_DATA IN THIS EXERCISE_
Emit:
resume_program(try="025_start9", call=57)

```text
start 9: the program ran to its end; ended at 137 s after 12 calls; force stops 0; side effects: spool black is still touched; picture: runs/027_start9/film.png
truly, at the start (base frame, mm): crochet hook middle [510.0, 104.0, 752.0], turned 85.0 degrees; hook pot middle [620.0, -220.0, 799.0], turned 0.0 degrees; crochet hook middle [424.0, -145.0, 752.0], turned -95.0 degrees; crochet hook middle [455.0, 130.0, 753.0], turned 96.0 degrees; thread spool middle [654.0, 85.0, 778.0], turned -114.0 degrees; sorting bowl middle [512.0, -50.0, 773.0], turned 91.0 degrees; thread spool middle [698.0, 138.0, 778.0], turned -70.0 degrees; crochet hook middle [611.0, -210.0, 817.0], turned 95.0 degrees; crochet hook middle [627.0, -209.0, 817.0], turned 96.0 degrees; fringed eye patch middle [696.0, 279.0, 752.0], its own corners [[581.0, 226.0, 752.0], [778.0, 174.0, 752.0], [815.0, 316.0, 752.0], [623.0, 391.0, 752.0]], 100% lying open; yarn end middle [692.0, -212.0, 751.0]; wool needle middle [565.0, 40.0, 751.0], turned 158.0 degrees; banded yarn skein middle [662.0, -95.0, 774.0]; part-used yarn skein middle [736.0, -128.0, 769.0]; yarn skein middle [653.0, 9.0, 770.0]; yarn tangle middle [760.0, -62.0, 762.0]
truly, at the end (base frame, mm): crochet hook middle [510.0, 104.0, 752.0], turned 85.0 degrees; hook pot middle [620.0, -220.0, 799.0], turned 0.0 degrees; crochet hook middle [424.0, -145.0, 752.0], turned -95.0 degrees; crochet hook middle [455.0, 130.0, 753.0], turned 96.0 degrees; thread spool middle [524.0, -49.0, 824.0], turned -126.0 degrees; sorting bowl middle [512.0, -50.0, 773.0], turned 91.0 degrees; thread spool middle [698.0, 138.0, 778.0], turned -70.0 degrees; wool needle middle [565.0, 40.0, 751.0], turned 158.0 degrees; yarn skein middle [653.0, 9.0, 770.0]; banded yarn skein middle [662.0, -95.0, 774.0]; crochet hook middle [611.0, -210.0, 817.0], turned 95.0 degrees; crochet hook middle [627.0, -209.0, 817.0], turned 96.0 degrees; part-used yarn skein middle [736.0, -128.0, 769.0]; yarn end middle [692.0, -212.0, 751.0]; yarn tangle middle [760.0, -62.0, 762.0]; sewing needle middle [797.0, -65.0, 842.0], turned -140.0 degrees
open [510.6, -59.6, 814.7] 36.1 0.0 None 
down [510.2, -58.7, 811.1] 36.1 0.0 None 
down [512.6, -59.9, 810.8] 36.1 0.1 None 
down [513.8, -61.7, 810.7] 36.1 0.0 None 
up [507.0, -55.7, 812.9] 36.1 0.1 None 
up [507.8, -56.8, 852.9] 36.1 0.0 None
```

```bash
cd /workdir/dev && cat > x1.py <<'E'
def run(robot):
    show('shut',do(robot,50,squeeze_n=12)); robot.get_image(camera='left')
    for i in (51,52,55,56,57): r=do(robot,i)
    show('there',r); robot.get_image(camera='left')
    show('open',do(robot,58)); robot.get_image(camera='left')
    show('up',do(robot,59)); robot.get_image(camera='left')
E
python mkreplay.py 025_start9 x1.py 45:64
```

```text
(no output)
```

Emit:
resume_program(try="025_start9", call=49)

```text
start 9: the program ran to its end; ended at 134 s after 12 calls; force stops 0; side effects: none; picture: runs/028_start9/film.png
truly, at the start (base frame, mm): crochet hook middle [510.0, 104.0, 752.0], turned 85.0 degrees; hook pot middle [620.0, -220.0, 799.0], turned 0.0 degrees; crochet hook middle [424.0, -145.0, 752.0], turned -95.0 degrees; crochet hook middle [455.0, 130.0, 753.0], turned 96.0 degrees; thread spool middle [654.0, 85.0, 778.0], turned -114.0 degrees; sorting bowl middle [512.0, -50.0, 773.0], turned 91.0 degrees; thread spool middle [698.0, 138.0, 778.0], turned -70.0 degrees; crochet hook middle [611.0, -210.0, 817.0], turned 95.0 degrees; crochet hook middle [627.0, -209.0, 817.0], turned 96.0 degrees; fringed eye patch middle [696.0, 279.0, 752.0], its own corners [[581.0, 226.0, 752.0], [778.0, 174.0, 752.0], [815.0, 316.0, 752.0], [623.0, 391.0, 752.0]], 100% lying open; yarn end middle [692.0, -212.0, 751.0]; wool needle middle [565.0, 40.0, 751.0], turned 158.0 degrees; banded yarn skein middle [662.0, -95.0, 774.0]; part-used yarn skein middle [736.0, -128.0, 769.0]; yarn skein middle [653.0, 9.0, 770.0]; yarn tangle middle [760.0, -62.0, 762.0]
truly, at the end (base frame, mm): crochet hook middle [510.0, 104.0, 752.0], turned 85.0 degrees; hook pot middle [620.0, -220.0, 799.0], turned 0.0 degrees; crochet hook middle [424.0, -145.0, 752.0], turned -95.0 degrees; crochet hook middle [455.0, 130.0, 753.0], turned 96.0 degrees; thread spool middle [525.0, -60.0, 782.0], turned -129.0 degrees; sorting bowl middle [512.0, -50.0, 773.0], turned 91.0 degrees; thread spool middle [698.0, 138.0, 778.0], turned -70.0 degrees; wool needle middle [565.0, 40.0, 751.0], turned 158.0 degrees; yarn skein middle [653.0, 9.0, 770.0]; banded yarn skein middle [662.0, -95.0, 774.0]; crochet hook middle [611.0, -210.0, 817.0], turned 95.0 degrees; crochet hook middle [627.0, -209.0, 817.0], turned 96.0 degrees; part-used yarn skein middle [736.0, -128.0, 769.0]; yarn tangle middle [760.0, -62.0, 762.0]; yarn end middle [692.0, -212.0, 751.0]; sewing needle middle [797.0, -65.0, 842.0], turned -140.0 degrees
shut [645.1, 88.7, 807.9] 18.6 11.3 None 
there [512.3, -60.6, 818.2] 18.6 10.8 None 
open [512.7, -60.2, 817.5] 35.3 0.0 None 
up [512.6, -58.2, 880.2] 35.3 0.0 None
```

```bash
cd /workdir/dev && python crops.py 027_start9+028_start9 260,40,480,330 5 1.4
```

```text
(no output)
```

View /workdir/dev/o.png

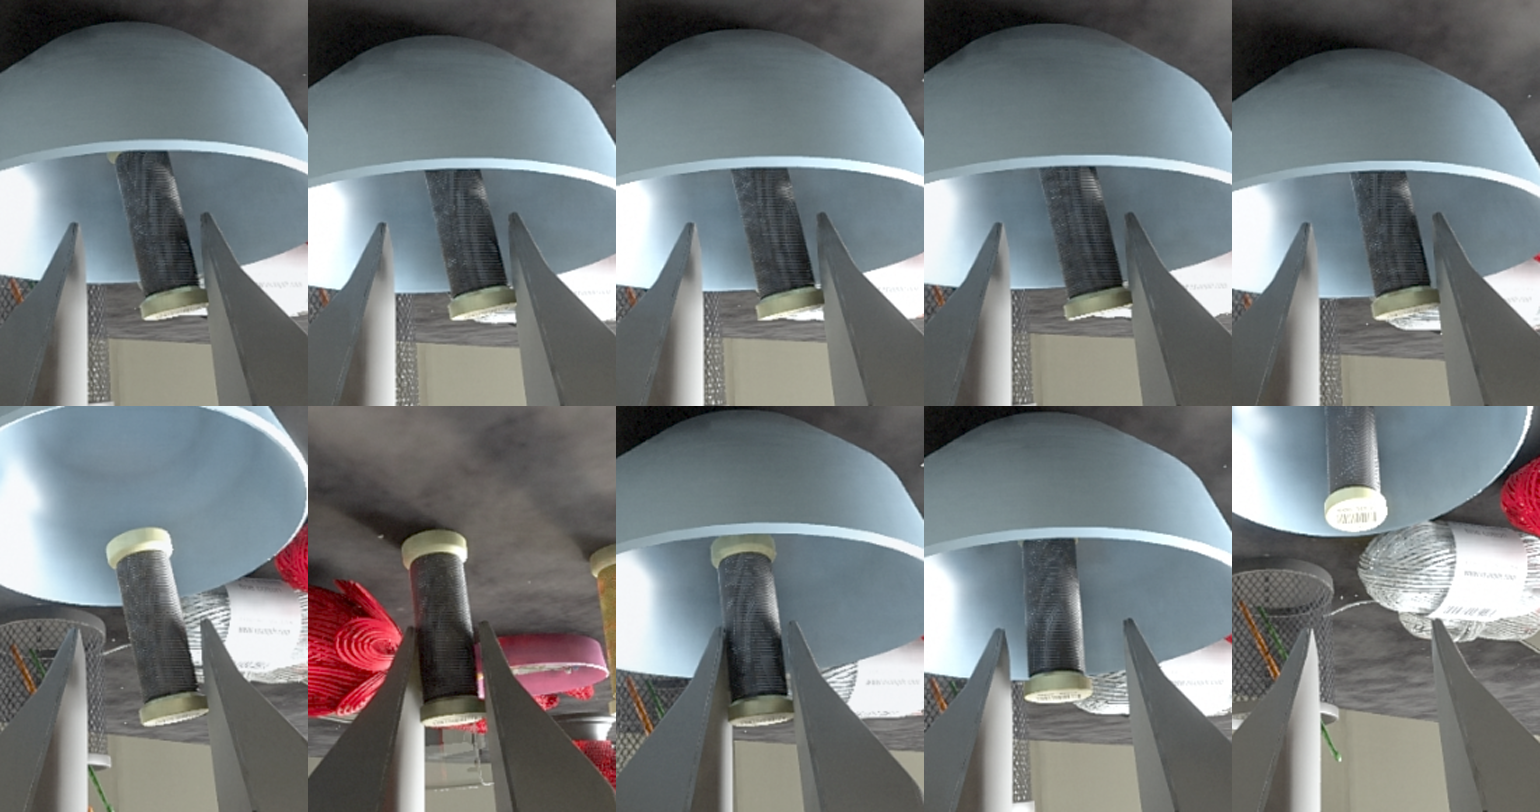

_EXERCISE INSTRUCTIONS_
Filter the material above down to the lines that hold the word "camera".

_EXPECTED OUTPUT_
    show('shut',do(robot,50,squeeze_n=12)); robot.get_image(camera='left')
    show('there',r); robot.get_image(camera='left')
    show('open',do(robot,58)); robot.get_image(camera='left')
    show('up',do(robot,59)); robot.get_image(camera='left')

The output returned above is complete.